C’est sans doute la plus sous-évaluée des Dirty Dozen, ces montres commandées par l’armée britannique à la fin de la Seconde Guerre mondiale. L’Eterna W.W.W. est rare, élégante, dotée d’un superbe mouvement, le tout provenant d’une manufacture prestigieuse. Qu’attendent les collectionneurs pour lui rendre justice ?
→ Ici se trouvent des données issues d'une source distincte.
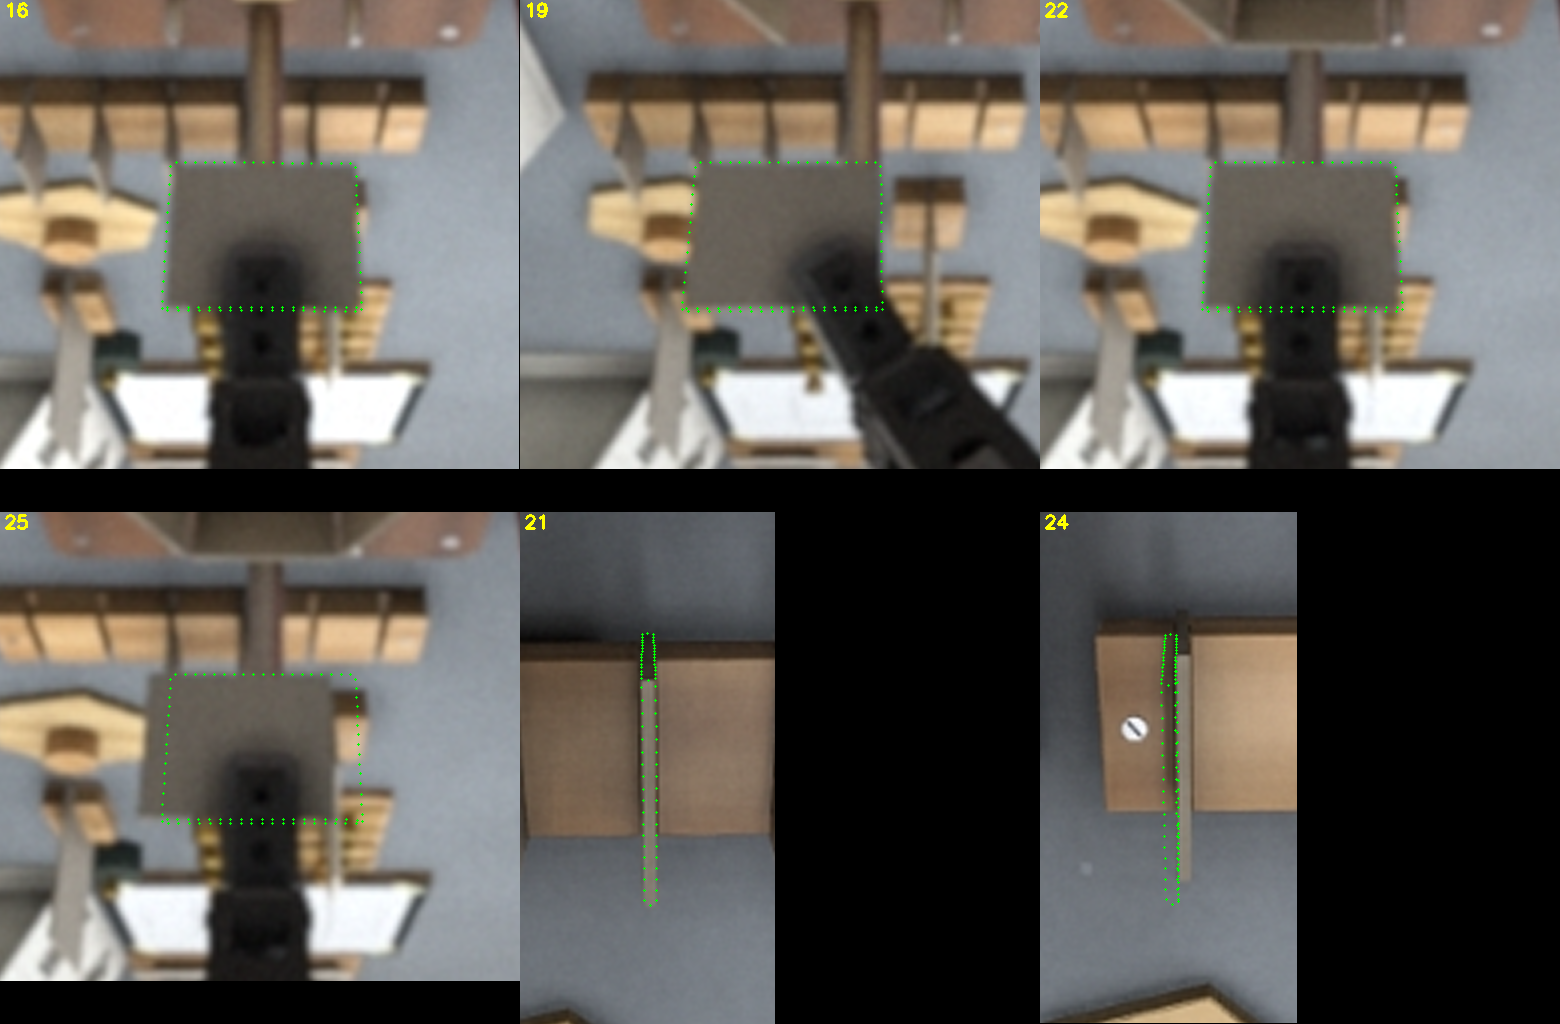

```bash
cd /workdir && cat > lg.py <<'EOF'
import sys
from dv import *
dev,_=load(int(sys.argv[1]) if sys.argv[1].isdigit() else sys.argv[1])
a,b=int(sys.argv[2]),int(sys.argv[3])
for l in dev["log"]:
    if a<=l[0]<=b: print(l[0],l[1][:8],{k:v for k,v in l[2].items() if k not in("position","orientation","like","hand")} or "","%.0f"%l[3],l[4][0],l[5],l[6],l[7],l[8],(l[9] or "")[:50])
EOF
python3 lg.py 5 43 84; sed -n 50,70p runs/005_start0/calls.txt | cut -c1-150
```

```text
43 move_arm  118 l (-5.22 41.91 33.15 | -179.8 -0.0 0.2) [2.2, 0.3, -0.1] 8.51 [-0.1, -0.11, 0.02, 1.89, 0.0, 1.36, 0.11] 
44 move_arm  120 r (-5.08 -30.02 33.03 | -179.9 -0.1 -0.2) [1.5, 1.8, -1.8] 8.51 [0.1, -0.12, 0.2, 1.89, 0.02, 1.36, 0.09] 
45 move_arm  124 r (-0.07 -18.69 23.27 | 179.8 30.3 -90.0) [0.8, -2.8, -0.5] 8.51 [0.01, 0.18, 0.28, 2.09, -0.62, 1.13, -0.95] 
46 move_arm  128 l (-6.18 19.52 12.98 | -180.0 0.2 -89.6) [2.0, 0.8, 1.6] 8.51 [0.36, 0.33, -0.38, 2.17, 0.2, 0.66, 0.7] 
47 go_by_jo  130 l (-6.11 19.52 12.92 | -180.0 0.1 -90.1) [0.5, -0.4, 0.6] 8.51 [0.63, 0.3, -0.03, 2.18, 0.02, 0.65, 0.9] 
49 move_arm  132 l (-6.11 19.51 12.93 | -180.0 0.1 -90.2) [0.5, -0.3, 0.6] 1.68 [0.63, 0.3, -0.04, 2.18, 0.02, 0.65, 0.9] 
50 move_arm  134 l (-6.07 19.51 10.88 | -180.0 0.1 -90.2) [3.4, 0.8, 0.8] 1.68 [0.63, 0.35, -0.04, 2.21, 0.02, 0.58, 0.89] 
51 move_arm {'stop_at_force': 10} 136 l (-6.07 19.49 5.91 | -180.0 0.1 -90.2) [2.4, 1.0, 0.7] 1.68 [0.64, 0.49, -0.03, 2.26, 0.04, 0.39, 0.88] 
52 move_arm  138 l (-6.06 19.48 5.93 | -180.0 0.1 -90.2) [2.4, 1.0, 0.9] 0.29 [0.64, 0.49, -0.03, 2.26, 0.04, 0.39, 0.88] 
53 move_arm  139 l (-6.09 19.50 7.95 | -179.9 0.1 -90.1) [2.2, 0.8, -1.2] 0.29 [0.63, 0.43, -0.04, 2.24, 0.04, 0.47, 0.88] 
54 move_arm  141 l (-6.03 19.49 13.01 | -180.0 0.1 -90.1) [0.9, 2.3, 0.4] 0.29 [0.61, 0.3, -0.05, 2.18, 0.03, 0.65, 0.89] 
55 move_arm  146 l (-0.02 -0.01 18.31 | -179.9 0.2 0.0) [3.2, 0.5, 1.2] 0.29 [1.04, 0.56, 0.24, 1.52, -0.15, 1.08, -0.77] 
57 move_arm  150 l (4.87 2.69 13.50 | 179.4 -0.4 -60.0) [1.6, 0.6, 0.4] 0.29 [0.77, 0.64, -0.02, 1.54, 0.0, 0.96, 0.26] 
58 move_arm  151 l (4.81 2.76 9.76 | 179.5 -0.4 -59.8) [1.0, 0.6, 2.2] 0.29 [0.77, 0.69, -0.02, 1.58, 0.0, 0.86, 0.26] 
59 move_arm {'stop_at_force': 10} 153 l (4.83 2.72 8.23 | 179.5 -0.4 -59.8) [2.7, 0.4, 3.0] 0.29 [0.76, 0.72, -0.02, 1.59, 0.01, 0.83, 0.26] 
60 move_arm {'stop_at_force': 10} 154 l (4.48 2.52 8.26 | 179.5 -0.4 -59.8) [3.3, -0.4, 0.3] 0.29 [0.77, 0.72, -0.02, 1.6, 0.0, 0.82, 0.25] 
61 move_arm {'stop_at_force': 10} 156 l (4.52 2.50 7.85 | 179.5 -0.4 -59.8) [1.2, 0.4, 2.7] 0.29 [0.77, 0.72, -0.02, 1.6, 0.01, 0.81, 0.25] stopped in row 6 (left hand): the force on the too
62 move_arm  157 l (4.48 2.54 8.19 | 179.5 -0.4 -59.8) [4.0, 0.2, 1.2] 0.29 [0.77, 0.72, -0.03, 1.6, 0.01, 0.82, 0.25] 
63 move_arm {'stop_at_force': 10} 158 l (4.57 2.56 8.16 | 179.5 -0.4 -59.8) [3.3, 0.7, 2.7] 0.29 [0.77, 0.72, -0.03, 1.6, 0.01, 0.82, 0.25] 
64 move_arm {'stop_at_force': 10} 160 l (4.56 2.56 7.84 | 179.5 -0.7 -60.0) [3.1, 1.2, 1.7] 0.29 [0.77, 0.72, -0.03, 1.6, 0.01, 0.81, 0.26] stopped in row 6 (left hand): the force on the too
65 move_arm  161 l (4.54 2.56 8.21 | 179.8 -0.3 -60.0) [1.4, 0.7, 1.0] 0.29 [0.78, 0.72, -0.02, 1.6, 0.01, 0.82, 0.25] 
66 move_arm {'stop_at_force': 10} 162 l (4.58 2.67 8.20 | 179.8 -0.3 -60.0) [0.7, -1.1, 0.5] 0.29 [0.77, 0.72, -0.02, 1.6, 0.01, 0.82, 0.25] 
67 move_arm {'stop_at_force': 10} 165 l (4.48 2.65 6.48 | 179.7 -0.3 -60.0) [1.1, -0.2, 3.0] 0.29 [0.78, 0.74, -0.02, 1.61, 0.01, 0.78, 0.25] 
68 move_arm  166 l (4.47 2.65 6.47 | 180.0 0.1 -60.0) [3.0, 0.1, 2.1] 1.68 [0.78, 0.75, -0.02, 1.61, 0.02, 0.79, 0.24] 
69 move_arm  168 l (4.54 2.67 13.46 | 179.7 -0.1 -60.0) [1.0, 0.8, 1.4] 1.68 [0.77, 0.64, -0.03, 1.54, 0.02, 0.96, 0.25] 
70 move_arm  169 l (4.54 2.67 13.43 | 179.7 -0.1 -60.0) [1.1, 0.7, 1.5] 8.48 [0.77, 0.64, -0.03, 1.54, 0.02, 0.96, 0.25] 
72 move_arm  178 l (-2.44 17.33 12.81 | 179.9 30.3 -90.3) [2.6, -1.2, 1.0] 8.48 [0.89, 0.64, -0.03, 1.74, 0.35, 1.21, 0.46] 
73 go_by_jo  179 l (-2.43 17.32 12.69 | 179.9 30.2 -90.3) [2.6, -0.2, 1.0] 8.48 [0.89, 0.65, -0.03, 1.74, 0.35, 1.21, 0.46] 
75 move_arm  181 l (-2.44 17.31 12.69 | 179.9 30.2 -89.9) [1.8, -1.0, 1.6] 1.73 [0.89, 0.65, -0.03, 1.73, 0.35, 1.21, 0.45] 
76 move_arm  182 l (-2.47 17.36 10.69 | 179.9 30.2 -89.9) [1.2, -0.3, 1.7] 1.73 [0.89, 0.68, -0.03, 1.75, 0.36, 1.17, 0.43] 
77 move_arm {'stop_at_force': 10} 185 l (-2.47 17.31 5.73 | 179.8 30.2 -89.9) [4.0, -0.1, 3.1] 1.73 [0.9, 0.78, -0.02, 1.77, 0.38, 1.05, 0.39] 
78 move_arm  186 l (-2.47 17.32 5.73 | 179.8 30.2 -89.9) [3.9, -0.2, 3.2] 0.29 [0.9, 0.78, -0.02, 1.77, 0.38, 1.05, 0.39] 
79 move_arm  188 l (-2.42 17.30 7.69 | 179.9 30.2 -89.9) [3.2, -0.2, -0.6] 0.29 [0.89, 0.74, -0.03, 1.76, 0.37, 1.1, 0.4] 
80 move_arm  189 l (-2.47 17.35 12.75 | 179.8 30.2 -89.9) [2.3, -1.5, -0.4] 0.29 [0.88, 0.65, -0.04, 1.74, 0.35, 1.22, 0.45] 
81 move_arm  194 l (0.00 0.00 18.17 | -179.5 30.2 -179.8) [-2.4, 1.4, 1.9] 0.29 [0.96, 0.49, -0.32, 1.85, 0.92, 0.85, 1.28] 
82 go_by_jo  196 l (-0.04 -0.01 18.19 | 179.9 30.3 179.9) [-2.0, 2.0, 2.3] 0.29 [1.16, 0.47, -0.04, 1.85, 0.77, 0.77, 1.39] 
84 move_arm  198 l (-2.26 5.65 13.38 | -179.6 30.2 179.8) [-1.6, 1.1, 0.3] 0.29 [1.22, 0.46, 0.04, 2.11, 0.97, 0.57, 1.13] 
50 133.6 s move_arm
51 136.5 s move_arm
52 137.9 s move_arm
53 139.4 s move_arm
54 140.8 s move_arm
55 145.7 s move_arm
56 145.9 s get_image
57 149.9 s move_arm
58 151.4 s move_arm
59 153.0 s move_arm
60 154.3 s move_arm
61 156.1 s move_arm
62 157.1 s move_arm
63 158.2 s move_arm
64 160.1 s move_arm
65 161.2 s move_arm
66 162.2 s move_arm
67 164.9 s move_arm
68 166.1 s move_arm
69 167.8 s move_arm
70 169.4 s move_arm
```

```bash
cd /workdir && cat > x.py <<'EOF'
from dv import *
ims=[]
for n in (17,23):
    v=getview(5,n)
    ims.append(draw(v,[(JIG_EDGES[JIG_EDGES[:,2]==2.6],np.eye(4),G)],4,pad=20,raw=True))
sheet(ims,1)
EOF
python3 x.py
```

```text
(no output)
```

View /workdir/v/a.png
Vous le savez sans doute déjà mais mieux vaut se répéter que se contredire : les Dirty Dozen forment une grande famille de montres militaires autrement désignées par trois W.W.W. qui veulent dire Wrist Watch Waterproof. Destinées aux troupes britanniques engagées dans la Seconde Guerre mondiale, elles ne sont livrées qu’en 1945, après la défaite de l’Allemagne nazie, mais connaissent par la suite d’autres théâtres d’opérations, jusqu’à, pour certaines d’entre elles, la première guerre du Golfe…
Parmi les Douze, l’Eterna est l’une des plus rares. Avec seulement 5 000 exemplaires produits, elle fait jeu égal avec la Longines, derrière la Grana (1 000 à 1 500 unités) et l’IWC (6 000).
Boîtier
C’est l’une des plus rares mais aussi souvent l’une des mieux conservées grâce, notamment, à son boîtier en acier, plus résistant aux altérations que les boîtiers en alliage chromé de certaines de ses collègues. Celui-ci, d’un diamètre de 36 mm, se distingue par un profil un peu plus « tendu » que la plupart des autres W.W.W., dont les cornes semblent agripper le poignet comme les serres d’un rapace. Cette forme particulière, plus en accord avec les canons des années 1950-1960, lui confère aussi un petit surcroît de modernité.
Autre élément caractéristique : une lunette concave qui allège visuellement la carrure avec une indéniable élégance.

LHC : 36 mm. LCC : nd. LHT : 45 mm. EC : 18 mm. EHT : 11,5 mm.
Côté face, le fond en acier est vissé et porte les marquages de rigueur :
- la Broad Arrow signalant l’appartenance à l’armée britannique,
- les trois initiales W.W.W.,
- le numéro de série militaire, à quatre chiffres, précédé de la lettre P
- le numéro de série civil, à sept chiffres.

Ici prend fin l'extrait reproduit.